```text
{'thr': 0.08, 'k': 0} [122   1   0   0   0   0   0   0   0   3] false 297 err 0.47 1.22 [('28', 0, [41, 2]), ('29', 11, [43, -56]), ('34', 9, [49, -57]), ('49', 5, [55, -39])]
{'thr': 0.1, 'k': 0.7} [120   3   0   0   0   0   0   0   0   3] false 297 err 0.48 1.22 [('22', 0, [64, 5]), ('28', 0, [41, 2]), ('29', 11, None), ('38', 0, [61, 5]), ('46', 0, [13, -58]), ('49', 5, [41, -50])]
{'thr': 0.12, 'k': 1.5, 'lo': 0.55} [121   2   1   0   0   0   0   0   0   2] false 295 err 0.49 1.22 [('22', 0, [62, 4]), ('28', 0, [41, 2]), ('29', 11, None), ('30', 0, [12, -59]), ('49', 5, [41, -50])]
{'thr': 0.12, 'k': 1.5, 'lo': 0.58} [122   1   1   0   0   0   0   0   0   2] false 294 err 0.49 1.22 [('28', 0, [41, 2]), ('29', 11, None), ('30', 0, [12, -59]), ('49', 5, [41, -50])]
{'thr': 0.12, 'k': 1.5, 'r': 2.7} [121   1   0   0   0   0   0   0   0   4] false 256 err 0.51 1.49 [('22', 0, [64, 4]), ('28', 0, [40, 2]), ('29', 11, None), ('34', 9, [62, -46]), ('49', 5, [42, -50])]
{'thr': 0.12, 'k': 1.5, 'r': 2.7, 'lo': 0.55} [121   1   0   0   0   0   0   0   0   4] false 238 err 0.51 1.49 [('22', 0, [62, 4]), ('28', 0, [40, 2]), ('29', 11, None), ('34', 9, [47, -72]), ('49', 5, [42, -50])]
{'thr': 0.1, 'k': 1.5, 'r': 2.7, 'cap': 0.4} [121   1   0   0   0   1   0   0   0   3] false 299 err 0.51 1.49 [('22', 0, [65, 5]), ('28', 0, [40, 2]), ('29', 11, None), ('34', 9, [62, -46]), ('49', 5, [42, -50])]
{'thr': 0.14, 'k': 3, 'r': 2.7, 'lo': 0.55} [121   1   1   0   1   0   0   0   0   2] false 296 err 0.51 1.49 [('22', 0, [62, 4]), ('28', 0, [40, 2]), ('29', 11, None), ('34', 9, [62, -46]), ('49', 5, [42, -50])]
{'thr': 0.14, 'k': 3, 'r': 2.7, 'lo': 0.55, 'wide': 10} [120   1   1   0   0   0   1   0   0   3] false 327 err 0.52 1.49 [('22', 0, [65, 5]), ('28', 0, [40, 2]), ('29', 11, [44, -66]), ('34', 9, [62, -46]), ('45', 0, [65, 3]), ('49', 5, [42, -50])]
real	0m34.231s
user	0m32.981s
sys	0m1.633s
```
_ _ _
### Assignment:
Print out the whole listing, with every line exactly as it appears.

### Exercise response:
```text
{'thr': 0.08, 'k': 0} [122   1   0   0   0   0   0   0   0   3] false 297 err 0.47 1.22 [('28', 0, [41, 2]), ('29', 11, [43, -56]), ('34', 9, [49, -57]), ('49', 5, [55, -39])]
{'thr': 0.1, 'k': 0.7} [120   3   0   0   0   0   0   0   0   3] false 297 err 0.48 1.22 [('22', 0, [64, 5]), ('28', 0, [41, 2]), ('29', 11, None), ('38', 0, [61, 5]), ('46', 0, [13, -58]), ('49', 5, [41, -50])]
{'thr': 0.12, 'k': 1.5, 'lo': 0.55} [121   2   1   0   0   0   0   0   0   2] false 295 err 0.49 1.22 [('22', 0, [62, 4]), ('28', 0, [41, 2]), ('29', 11, None), ('30', 0, [12, -59]), ('49', 5, [41, -50])]
{'thr': 0.12, 'k': 1.5, 'lo': 0.58} [122   1   1   0   0   0   0   0   0   2] false 294 err 0.49 1.22 [('28', 0, [41, 2]), ('29', 11, None), ('30', 0, [12, -59]), ('49', 5, [41, -50])]
{'thr': 0.12, 'k': 1.5, 'r': 2.7} [121   1   0   0   0   0   0   0   0   4] false 256 err 0.51 1.49 [('22', 0, [64, 4]), ('28', 0, [40, 2]), ('29', 11, None), ('34', 9, [62, -46]), ('49', 5, [42, -50])]
{'thr': 0.12, 'k': 1.5, 'r': 2.7, 'lo': 0.55} [121   1   0   0   0   0   0   0   0   4] false 238 err 0.51 1.49 [('22', 0, [62, 4]), ('28', 0, [40, 2]), ('29', 11, None), ('34', 9, [47, -72]), ('49', 5, [42, -50])]
{'thr': 0.1, 'k': 1.5, 'r': 2.7, 'cap': 0.4} [121   1   0   0   0   1   0   0   0   3] false 299 err 0.51 1.49 [('22', 0, [65, 5]), ('28', 0, [40, 2]), ('29', 11, None), ('34', 9, [62, -46]), ('49', 5, [42, -50])]
{'thr': 0.14, 'k': 3, 'r': 2.7, 'lo': 0.55} [121   1   1   0   1   0   0   0   0   2] false 296 err 0.51 1.49 [('22', 0, [62, 4]), ('28', 0, [40, 2]), ('29', 11, None), ('34', 9, [62, -46]), ('49', 5, [42, -50])]
{'thr': 0.14, 'k': 3, 'r': 2.7, 'lo': 0.55, 'wide': 10} [120   1   1   0   0   0   1   0   0   3] false 327 err 0.52 1.49 [('22', 0, [65, 5]), ('28', 0, [40, 2]), ('29', 11, [44, -66]), ('34', 9, [62, -46]), ('45', 0, [65, 3]), ('49', 5, [42, -50])]
real	0m34.231s
user	0m32.981s
sys	0m1.633s
```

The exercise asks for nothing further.